Kemudian di usia 19 ia merantau dan mencoba mendaftar sekolah di ASRI (Akademi Seni Rupa Indonesia). Tapi ia ditolak karena mengantongi ijazah SMP swasta. Di sumber lain, yakni Berita Buana edisi 2 April 1980, dikatakan bahwa ia ditolak karena perempuan. Saat itu Maria Tjui dan seorang temannya adalah pendaftar perempuan pertama dalam sejarah ASRI. Para pemimpin kampus itu belum berani menerima mereka. Oleh karena itu ia memutuskan untuk belajar lukis di sanggar Seniman Indonesia Muda (SIM) yang dipimpin oleh S. Sudjojono, pada 1953-1959. Sumber lain, yakni katalog berjudul “Maria Tjui” yang diterbitkan oleh OET’S Fine Arts Gallery (tanpa tahun), menyebut bahwa Maria Tjui belajar di SIM pada 1951. Baru pada 1961 ia diterima sebagai murid di ASRI jurusan patung sampai 1963.

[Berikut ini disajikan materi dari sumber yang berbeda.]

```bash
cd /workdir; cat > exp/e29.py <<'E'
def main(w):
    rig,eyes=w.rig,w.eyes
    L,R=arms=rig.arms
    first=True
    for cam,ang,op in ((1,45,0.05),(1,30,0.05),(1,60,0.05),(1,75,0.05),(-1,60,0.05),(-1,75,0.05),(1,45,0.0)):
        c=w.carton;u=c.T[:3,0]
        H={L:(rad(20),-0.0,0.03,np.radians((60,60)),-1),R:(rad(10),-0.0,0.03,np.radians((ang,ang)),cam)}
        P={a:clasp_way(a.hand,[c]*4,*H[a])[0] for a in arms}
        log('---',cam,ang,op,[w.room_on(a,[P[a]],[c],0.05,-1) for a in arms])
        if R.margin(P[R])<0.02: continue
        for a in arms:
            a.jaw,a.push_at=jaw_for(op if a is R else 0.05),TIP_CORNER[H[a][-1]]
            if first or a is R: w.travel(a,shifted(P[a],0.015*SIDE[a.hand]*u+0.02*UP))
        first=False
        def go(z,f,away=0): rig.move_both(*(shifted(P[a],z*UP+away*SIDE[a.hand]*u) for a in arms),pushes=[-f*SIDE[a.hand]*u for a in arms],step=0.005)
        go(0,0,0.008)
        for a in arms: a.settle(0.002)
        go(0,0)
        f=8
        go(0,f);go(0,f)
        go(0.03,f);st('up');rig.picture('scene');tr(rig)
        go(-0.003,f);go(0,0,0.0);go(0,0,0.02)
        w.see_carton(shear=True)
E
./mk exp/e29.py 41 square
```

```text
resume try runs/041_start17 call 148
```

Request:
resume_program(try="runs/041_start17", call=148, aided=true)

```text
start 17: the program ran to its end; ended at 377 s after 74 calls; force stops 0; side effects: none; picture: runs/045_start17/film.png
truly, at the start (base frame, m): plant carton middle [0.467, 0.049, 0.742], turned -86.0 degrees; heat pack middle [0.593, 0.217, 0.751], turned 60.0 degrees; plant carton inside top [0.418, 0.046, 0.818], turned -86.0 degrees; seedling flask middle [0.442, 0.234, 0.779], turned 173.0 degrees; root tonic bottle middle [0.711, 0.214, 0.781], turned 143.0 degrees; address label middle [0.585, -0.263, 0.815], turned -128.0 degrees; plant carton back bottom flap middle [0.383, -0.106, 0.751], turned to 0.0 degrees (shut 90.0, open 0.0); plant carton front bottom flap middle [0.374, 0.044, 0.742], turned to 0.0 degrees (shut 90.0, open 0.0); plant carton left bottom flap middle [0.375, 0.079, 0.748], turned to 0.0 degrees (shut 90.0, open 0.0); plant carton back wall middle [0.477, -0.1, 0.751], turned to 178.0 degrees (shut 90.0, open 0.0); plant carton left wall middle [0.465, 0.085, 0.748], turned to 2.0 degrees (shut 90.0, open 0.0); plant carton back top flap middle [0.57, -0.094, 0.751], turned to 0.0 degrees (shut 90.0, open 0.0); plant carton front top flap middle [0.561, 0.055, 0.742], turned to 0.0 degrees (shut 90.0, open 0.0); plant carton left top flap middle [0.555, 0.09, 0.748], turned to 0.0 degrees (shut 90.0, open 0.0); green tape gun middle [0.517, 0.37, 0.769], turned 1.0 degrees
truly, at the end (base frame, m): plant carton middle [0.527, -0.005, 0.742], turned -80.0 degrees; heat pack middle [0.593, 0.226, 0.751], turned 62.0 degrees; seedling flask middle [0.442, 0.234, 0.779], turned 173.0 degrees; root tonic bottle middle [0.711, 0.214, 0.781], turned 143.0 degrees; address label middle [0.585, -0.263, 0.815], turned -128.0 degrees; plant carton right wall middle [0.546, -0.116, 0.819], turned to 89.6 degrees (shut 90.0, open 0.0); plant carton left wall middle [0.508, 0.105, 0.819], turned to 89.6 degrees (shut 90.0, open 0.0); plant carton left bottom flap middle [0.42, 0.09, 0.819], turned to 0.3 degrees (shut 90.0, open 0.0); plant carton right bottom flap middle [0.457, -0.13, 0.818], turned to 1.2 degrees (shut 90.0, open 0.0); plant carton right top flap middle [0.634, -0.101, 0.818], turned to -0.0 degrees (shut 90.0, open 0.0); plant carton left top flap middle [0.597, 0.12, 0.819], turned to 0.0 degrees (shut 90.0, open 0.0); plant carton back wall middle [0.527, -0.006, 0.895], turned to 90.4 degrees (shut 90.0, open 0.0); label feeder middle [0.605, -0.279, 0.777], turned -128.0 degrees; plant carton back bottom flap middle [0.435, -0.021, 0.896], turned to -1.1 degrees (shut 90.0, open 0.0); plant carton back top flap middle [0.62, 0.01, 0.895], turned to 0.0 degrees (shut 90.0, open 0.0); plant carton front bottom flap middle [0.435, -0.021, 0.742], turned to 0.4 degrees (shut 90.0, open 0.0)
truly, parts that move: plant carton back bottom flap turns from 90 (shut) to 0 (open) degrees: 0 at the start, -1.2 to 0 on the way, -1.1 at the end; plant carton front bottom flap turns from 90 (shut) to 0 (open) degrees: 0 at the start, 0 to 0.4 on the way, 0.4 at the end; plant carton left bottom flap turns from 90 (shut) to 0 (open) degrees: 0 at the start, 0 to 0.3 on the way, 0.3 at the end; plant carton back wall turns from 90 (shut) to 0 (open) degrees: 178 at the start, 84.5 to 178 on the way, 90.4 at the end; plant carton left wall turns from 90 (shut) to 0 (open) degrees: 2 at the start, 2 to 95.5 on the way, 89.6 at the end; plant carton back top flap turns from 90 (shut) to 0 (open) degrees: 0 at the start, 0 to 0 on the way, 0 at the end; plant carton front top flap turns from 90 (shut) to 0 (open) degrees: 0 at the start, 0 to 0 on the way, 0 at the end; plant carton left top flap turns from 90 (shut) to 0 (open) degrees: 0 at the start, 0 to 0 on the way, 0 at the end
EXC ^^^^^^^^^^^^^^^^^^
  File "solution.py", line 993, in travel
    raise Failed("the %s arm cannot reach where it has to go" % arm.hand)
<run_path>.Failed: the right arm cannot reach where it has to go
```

Dalam video wawancara IVAA dengan Maria Tjui pada 14 Mei 2012, beliau bercerita secara singkat tentang bagaimana bentuk pendidikan seni di SIM. Bahwa akademi ala Pak Jon (sebutan untuk Sudjojono) itu adalah akademi yang bebas. Menggunakan alam sekitar sebagai sumber berkarya. Artinya, seniman diajari untuk punya pegangan yang berpijak pada bumi. “Tidak seperti hukum ekonomi-politik negara kita yang mengambang”, katanya. Namun, Maria Tjui juga menambahkan bahwa yang sering terjadi juga adalah bahwa praktik pendidikan seni kita terjebak pada figur tertentu, bukan melulu semangat komunalnya. Ini terbukti ketika beberapa sosok keluar, SIM tidak berkembang. Semangat itu tidak bisa diteruskan oleh generasi selanjutnya. Di wawancara itu ia menyebut kalau hanya 4 tahun belajar di SIM. Setelah itu ia keluar supaya menjadi lebih mandiri. Pengalaman belajar bersama SIM dan di rumah Affandi itulah yang membuat orang menjulukinya sebagai sintesis dari Affandi dan Sudjojono.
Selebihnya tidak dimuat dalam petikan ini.